Department of Materials and Ceramic Engineering, CICECO, Universidade de Aveiro, 3810-193 Aveiro, Portugal.
Institute of Biomedicine (iBiMED) and Centre for Cell Biology (CBC), Department of Medical Sciences, Universidade de Aveiro, 3810-193 Aveiro, Portugal.
Colloids Surf B Biointerfaces. 2018 Jul 1;167:93-103. doi: 10.1016/j.colsurfb.2018.03.050. Epub 2018 Mar 30.
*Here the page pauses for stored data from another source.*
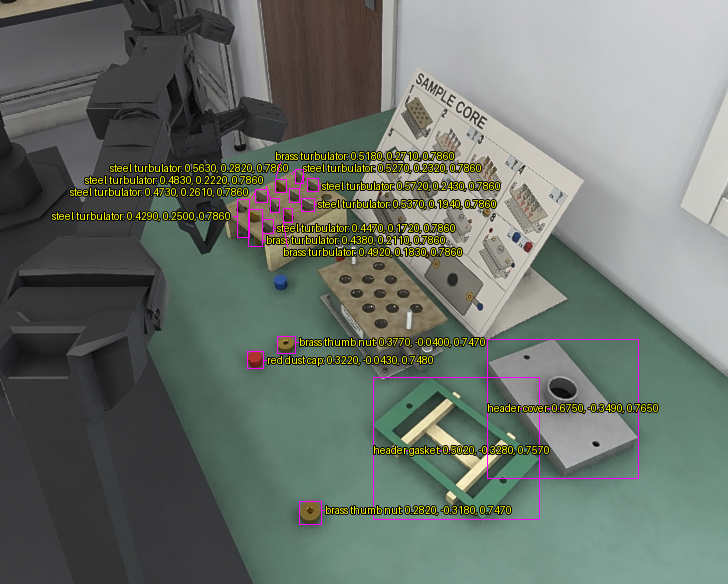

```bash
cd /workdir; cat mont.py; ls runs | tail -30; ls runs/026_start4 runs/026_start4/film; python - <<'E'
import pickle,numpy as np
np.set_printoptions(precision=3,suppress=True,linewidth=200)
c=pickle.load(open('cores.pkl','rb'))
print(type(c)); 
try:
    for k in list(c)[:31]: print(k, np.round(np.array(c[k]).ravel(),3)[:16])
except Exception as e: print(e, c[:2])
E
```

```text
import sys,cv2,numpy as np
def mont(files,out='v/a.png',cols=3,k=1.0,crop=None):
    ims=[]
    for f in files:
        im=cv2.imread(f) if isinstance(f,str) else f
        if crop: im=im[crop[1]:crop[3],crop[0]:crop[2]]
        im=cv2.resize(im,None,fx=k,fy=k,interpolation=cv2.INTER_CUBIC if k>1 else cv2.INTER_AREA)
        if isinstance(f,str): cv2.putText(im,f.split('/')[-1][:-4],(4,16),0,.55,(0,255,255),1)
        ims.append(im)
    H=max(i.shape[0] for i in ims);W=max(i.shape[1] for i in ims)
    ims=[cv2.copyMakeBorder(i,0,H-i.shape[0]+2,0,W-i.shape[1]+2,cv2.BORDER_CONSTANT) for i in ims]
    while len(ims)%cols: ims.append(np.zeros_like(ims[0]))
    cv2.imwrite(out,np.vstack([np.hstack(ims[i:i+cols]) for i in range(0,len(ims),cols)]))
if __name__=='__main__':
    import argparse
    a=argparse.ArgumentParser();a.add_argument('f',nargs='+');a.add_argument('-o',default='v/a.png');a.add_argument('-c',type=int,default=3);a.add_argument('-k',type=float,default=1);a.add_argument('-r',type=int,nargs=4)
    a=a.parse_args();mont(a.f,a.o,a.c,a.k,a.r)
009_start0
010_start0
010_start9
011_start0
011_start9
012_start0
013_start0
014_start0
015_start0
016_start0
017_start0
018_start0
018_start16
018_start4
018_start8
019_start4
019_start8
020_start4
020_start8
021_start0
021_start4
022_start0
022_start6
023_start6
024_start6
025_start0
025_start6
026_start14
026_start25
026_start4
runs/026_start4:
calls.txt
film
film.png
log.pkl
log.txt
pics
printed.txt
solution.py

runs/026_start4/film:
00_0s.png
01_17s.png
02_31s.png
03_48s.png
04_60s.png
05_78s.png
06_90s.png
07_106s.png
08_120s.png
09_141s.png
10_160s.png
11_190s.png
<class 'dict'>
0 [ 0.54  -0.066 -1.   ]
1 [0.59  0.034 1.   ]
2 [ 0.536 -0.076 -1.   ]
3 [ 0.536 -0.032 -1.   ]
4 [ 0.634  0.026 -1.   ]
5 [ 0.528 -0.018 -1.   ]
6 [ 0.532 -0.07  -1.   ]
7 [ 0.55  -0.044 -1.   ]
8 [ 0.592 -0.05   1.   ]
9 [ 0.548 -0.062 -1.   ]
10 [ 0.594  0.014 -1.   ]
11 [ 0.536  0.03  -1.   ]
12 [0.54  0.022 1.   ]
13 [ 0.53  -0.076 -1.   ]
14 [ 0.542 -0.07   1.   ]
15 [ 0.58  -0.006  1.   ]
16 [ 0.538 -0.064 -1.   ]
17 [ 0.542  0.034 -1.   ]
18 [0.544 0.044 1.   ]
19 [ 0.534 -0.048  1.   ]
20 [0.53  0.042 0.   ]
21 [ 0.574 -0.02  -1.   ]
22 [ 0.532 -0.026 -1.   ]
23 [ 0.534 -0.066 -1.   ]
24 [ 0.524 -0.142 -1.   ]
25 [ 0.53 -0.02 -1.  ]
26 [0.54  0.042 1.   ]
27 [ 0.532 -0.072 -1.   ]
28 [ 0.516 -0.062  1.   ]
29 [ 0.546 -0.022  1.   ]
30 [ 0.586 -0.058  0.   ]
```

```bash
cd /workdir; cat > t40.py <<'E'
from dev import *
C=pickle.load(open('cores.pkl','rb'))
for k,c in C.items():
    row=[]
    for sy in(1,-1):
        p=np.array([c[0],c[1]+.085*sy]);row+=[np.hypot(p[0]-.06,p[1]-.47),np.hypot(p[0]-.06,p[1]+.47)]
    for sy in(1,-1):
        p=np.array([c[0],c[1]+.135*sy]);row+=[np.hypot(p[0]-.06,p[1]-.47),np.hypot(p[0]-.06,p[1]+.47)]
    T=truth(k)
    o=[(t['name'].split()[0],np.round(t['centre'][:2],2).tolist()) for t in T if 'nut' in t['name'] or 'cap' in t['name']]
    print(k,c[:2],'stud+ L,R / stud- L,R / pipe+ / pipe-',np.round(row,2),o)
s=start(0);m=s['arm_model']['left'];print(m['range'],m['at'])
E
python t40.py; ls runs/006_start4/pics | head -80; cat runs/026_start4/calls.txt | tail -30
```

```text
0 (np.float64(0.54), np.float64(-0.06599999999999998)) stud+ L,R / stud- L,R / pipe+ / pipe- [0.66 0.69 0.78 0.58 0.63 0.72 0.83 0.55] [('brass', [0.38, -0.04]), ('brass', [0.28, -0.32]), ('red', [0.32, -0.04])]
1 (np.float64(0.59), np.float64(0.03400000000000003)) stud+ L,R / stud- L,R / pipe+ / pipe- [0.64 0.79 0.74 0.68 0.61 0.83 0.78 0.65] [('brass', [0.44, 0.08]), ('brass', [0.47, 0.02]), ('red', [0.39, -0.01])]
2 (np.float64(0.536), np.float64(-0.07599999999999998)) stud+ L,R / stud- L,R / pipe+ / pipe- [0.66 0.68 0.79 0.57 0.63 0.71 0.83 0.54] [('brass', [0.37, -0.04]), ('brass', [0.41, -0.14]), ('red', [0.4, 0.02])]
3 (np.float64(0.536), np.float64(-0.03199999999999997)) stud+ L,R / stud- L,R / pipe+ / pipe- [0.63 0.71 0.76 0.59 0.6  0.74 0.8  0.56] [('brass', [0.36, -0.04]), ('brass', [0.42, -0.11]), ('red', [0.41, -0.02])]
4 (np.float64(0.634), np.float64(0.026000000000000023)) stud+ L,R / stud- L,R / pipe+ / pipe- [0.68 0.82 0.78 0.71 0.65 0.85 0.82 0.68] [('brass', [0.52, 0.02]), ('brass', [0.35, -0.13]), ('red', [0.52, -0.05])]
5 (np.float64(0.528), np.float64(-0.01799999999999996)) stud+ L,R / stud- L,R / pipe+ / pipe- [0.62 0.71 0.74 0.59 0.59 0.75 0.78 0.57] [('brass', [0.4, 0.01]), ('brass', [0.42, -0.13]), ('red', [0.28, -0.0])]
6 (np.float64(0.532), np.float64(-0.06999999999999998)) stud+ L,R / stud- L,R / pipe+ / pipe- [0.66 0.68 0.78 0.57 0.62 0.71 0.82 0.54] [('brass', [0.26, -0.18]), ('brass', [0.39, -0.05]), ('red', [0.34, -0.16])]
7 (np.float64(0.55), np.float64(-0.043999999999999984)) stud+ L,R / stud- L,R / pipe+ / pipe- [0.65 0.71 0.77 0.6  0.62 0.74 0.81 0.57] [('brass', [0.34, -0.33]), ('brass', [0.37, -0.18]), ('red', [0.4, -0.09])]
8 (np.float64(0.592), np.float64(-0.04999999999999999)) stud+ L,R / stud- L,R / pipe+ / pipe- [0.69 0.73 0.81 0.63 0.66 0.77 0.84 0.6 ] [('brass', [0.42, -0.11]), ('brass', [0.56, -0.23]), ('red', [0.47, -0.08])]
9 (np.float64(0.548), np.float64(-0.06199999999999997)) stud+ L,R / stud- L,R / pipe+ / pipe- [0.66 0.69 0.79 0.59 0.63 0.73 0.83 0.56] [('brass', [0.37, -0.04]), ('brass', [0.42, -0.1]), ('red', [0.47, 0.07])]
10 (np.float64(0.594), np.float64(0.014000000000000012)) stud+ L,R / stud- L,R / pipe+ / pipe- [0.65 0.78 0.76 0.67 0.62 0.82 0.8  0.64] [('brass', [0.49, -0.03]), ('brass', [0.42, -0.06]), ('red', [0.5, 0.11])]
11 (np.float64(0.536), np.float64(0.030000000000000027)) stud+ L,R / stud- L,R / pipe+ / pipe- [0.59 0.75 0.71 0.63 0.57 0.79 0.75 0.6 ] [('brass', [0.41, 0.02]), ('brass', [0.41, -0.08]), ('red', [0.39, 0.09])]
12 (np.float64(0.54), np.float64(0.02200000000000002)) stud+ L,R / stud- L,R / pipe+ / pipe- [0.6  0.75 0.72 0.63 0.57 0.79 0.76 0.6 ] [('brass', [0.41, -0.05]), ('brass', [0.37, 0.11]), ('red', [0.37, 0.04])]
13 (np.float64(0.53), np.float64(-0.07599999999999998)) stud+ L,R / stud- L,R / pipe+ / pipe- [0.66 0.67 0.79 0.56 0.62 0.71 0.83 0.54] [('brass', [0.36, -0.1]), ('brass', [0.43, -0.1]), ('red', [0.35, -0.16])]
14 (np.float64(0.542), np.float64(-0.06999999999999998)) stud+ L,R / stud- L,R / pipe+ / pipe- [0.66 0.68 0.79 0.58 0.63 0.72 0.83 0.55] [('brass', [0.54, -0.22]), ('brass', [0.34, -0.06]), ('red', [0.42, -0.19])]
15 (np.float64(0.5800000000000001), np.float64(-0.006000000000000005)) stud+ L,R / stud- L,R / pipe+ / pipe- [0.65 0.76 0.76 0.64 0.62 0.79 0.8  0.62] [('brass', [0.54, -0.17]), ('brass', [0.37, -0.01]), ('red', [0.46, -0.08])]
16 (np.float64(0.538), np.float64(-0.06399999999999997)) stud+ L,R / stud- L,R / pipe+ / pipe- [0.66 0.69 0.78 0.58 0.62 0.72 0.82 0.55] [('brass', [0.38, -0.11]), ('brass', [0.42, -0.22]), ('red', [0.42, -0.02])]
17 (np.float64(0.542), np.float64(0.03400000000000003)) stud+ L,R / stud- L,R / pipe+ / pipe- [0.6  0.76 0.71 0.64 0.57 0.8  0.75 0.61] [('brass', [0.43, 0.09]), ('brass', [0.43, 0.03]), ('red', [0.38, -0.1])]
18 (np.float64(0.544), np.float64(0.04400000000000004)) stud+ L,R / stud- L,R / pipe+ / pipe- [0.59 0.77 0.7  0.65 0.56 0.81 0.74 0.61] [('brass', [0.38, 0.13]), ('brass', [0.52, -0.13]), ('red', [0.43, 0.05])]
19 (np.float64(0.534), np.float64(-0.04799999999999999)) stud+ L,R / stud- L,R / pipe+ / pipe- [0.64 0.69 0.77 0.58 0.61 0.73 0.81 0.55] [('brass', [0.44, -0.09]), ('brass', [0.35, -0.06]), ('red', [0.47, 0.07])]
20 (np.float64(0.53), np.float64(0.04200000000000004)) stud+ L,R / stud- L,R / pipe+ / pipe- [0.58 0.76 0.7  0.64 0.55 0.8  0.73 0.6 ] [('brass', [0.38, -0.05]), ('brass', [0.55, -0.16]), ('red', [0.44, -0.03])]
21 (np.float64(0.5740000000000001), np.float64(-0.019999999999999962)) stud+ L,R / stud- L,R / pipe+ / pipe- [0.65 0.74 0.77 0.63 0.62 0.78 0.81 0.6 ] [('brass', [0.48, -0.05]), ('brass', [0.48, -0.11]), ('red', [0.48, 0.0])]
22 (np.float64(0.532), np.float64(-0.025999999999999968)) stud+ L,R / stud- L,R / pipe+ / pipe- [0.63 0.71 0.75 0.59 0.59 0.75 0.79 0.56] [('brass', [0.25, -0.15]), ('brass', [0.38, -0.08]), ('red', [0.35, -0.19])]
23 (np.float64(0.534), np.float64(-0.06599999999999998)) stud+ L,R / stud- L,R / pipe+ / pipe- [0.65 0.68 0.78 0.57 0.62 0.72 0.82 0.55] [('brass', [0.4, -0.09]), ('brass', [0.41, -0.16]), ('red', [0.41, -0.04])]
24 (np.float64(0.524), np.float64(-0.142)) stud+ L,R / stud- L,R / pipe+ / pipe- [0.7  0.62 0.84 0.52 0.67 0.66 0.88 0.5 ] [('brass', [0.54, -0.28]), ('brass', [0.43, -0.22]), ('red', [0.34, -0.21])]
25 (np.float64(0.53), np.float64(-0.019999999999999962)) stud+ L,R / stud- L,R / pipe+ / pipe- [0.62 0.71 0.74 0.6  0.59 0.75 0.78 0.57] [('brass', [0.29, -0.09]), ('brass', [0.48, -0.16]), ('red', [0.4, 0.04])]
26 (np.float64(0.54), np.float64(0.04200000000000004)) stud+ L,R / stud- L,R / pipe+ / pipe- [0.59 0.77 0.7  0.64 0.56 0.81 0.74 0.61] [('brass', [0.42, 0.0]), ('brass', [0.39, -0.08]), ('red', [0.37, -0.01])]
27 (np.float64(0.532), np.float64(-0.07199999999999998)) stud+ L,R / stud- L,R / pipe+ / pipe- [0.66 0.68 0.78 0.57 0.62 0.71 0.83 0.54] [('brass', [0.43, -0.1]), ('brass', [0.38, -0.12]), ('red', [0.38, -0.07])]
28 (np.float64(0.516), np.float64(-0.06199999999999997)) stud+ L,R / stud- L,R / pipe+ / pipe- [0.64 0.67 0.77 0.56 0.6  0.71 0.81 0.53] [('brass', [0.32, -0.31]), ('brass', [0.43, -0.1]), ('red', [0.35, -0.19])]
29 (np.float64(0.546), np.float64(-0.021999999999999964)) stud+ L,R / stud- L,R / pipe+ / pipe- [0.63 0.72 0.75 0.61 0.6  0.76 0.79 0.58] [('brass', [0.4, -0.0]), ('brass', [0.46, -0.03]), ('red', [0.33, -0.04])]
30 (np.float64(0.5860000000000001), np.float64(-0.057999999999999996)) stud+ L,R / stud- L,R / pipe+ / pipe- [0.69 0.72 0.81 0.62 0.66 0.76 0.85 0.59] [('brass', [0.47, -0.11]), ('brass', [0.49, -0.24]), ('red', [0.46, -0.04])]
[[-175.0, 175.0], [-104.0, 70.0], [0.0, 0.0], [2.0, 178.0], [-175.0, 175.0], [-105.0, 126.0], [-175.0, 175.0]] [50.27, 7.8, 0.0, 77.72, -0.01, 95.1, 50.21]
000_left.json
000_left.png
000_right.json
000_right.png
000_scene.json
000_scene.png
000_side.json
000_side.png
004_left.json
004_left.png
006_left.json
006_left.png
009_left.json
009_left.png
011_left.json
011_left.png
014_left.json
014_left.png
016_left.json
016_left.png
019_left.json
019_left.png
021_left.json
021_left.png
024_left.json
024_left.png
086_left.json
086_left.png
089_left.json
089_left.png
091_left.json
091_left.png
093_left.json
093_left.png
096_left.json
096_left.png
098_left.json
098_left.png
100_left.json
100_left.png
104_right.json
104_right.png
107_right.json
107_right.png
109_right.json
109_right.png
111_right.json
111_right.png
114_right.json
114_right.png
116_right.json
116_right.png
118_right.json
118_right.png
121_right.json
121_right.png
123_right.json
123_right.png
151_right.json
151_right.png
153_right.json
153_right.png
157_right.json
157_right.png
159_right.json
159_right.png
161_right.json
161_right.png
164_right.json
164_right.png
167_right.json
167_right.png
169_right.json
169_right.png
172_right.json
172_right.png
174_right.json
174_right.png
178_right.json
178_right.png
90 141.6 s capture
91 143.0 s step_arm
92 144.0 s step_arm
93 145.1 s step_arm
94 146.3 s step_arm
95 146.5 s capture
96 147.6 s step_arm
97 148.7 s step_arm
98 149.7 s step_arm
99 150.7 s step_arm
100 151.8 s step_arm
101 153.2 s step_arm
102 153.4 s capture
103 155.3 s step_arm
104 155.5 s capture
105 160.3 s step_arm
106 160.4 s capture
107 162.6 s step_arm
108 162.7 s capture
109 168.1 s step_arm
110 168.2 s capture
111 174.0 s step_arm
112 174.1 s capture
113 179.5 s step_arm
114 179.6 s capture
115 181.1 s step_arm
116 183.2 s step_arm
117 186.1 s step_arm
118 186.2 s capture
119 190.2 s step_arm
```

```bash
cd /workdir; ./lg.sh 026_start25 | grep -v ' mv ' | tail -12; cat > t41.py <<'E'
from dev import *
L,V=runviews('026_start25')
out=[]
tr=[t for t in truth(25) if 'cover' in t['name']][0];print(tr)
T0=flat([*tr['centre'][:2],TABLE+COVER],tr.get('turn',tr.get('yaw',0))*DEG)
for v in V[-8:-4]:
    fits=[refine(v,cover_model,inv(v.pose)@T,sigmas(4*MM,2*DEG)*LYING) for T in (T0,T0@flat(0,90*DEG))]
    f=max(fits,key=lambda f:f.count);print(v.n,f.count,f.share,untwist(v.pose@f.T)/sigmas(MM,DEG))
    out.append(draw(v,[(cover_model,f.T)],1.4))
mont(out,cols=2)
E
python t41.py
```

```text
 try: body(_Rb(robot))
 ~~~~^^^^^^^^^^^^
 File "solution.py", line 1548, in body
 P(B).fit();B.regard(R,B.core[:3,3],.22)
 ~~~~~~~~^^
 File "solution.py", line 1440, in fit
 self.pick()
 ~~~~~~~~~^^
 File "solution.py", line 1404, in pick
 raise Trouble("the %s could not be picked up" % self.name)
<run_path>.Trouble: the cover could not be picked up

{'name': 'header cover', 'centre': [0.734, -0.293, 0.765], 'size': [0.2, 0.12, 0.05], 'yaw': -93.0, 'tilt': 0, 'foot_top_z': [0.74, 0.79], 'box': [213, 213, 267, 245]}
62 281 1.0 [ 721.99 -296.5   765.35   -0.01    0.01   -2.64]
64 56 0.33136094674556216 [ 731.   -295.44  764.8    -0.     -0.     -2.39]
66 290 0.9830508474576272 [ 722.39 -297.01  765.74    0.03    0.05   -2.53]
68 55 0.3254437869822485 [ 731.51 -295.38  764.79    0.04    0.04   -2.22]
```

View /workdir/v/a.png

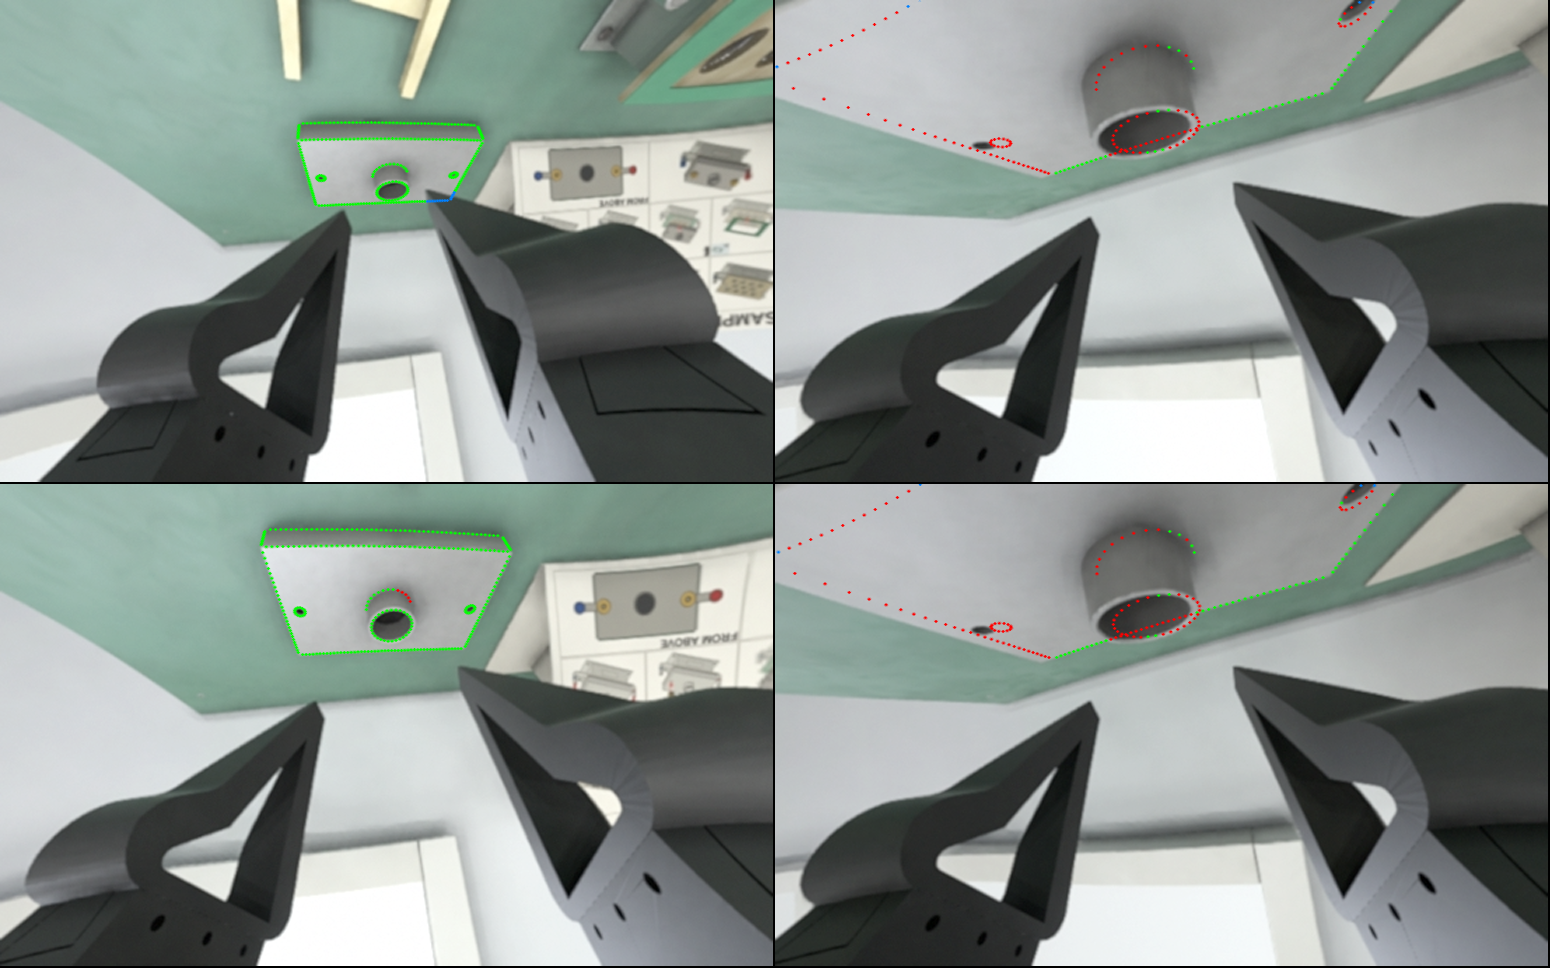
Tissue engineering is evolving towards the production of smart platforms exhibiting stimulatory cues to guide tissue regeneration. This work explores the benefits of electrical polarization to produce more efficient neural tissue engineering platforms. Poly (l-lactic) acid (PLLA)-based scaffolds were prepared as solvent cast films and electrospun aligned nanofibers, and electrically polarized by an in-lab built corona poling device. The characterization of the platforms by thermally stimulated depolarization currents reveals a polarization of 60 × 10C cm that is stable on poled electrospun nanofibers for up to 6 months. Further in vitro studies using neuroblastoma cells reveals that platforms' polarization potentiates Retinoic Acid-induced neuronal differentiation. Additionally, in differentiating embryonic cortical neurons, poled aligned nanofibers further increased neurite outgrowth by 30% (+70 μm) over non-poled aligned nanofibers, and by 50% (+100 μm) over control conditions. Therefore, the synergy of topographical cues and electrical polarization of poled aligned nanofibers places them as promising biocompatible and bioactive platforms for neural tissue regeneration. Given their long lasting induced polarization, these PLLA poled nanofibrous scaffolds can be envisaged as therapeutic devices of long shelf life for neural repair applications.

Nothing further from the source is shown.